Compass Points appreciates professional comments and feedback from all points of view. Many readers commented on a post previewing Vision 2035. In particular the chapter called, The Choice.
Vision 2035
The Choice – Commit to a war in the Pacific or retain the ability to respond globally?
Comment # 1
Your opening question is based on bad data. You ask "Should the Marine Corps focus on a high-intensity conflict in the Pacific with the PRC or should it remain American’s global response force?" It seems to be based on the idea that only the current regiment can be the basis for global response.
Yet when completed FD2030 will have three MLRs and five regular regiments.
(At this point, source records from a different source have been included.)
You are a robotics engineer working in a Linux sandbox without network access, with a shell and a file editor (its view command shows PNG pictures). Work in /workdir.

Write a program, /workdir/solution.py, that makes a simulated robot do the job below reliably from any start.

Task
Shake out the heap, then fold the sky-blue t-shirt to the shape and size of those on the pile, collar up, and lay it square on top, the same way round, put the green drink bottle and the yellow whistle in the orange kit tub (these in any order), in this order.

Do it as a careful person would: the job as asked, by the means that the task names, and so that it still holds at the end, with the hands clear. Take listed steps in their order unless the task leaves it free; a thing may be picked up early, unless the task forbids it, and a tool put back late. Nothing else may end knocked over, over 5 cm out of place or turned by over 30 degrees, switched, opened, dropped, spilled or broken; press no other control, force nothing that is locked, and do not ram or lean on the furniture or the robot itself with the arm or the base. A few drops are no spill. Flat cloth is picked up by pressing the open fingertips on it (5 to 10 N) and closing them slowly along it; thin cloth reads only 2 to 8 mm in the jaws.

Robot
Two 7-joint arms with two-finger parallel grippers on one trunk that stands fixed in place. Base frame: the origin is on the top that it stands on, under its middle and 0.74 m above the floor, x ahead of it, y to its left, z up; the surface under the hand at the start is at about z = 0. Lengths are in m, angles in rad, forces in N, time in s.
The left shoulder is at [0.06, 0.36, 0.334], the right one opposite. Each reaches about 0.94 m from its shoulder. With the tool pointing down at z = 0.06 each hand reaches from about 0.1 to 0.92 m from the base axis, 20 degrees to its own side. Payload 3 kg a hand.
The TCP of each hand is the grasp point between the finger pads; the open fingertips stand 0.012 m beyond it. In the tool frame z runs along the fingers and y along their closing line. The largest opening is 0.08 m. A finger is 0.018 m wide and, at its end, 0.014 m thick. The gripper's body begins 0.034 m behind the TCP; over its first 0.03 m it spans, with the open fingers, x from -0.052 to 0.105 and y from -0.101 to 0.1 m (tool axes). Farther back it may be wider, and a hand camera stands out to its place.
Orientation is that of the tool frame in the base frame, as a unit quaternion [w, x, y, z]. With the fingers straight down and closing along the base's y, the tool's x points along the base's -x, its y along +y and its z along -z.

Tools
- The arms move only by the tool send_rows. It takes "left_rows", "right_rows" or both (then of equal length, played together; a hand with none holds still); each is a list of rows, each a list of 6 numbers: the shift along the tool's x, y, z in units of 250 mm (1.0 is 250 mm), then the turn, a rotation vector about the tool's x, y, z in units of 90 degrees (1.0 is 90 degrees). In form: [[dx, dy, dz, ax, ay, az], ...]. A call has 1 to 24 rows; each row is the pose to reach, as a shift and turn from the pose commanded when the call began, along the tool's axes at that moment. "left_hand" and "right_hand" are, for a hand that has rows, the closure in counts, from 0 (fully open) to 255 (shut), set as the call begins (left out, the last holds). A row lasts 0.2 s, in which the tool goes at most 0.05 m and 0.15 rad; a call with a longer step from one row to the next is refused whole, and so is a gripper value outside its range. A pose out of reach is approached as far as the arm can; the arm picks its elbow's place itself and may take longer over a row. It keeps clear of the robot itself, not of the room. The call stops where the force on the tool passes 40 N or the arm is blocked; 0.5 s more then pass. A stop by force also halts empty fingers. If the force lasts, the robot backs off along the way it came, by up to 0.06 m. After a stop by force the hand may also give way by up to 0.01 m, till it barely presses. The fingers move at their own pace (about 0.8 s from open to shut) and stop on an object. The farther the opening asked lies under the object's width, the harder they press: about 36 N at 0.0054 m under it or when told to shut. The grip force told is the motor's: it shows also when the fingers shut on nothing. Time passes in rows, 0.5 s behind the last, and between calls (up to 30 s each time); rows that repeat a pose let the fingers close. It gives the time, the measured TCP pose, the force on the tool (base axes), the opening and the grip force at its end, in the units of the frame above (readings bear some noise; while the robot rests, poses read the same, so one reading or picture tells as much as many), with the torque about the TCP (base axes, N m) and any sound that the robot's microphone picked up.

Even if you assume the MLRs cannot assist with global response, there are still five regiments capable of doing so. The Corps deployed 6 regiments to Desert Storm. So its total global response force is only somewhat smaller than the one the Corps built with 6 months time to deploy. Seems more than a bit of exaggeration to state that the Corps will have no global response force.
Current operations in Ukraine are revealing the severe deficiencies of towed artillery and have revealed how quickly tanks can be destroyed by a variety of weapons that out range them.
Reply to Comment #1
Compass points contributor CFrog and many others responded to the comment:
Brother, your whole response is bad data. You are critiquing a reasonable question about the posturing of the force design for the USMC . . .
CFrog went on to discuss current operations in Ukraine:
. . . Current operations in Ukraine have the Ukrainians asking for more tube artillery and artillery shells as they fight a protracted artillery battle with the Russians. The HIMARS have been great, but are used in compliment to the volume and mass of tube artillery. Current operations in the Ukraine have the Ukrainians recovering and reusing every tank and armored vehicle they can get their hands on, in addition to asking for ammunition appropriate to those vehicles.
Another Compass Points reader agreed with CFrog:
Those five regiments [mentioned in Comment #1] have no armor, 67 percent fewer cannon batteries, no additional rocket batteries, 33 percent fewer AAVs, no assault bridging, 30 percent fewer helos and fixed wing, significantly fewer amphib ships, and an emasculated MPF. And oh by the way, none of the new FD 2030 capabilities to which he refers are on line or even close to operational.
Compass Points believes neither Congress nor the Commandant Commanders are in favor of a weaker, more narrow, less capable Marine Corps.
CFrog -- Yes the Ukrainians have asked for more artillery -- but NOT M777s. Towed artillery is too slow, too immobile and too short range. They like SP (wheeled or tracked) and rocket systems. You might have noticed that it was NOT tube artillery that cut down the Russian rate of fire but HIMARS destroying Russian ammo dumps that were well out of range of the tube artillery they had. The destruction of numerous ammunition dumps reduced the rate of fire of Russian artillery by more than 2/3.
One of the primary historical causes of obsolescence is lack of range. From the cross-bow armed peasant killing armored knights to carrier air destroying battleships to loitering munitions destroying armored vehicles being able to kill an enemy long before he gets into range has been key to the departure of previously dominant systems from the battlespace. Its one reason why the US is scrambling to figure out how to deploy airpower to Asia. Chinese drones, ballistic and cruise missiles vastly outrange our F-16, 18, 15, and 35s.
We can keep dumping money into systems like the M777, M1, and F35 that are already range obsolete or we can reshape our Corps so it can actually survive on the modern battlefield. FD2030 is the first step in that direction.
Long ago I was on then MGen Al Gray’s staff at the Development Center. One of his succinct “teaching points” was, “You go to war with what you have”. The current CMC stripped out assets long before the whiz-bang wonder weapons are to be in Marine’s hands. And I am unaware of a budget battle ever won by giving up systems and saying your new systems will cost less than those you already gave up. The main thing our Corps brings to the battlefield is the individual United States Marine.: their courage, tenacity and incredible ability to innovate combines with their utter certainty that they cannot be beaten.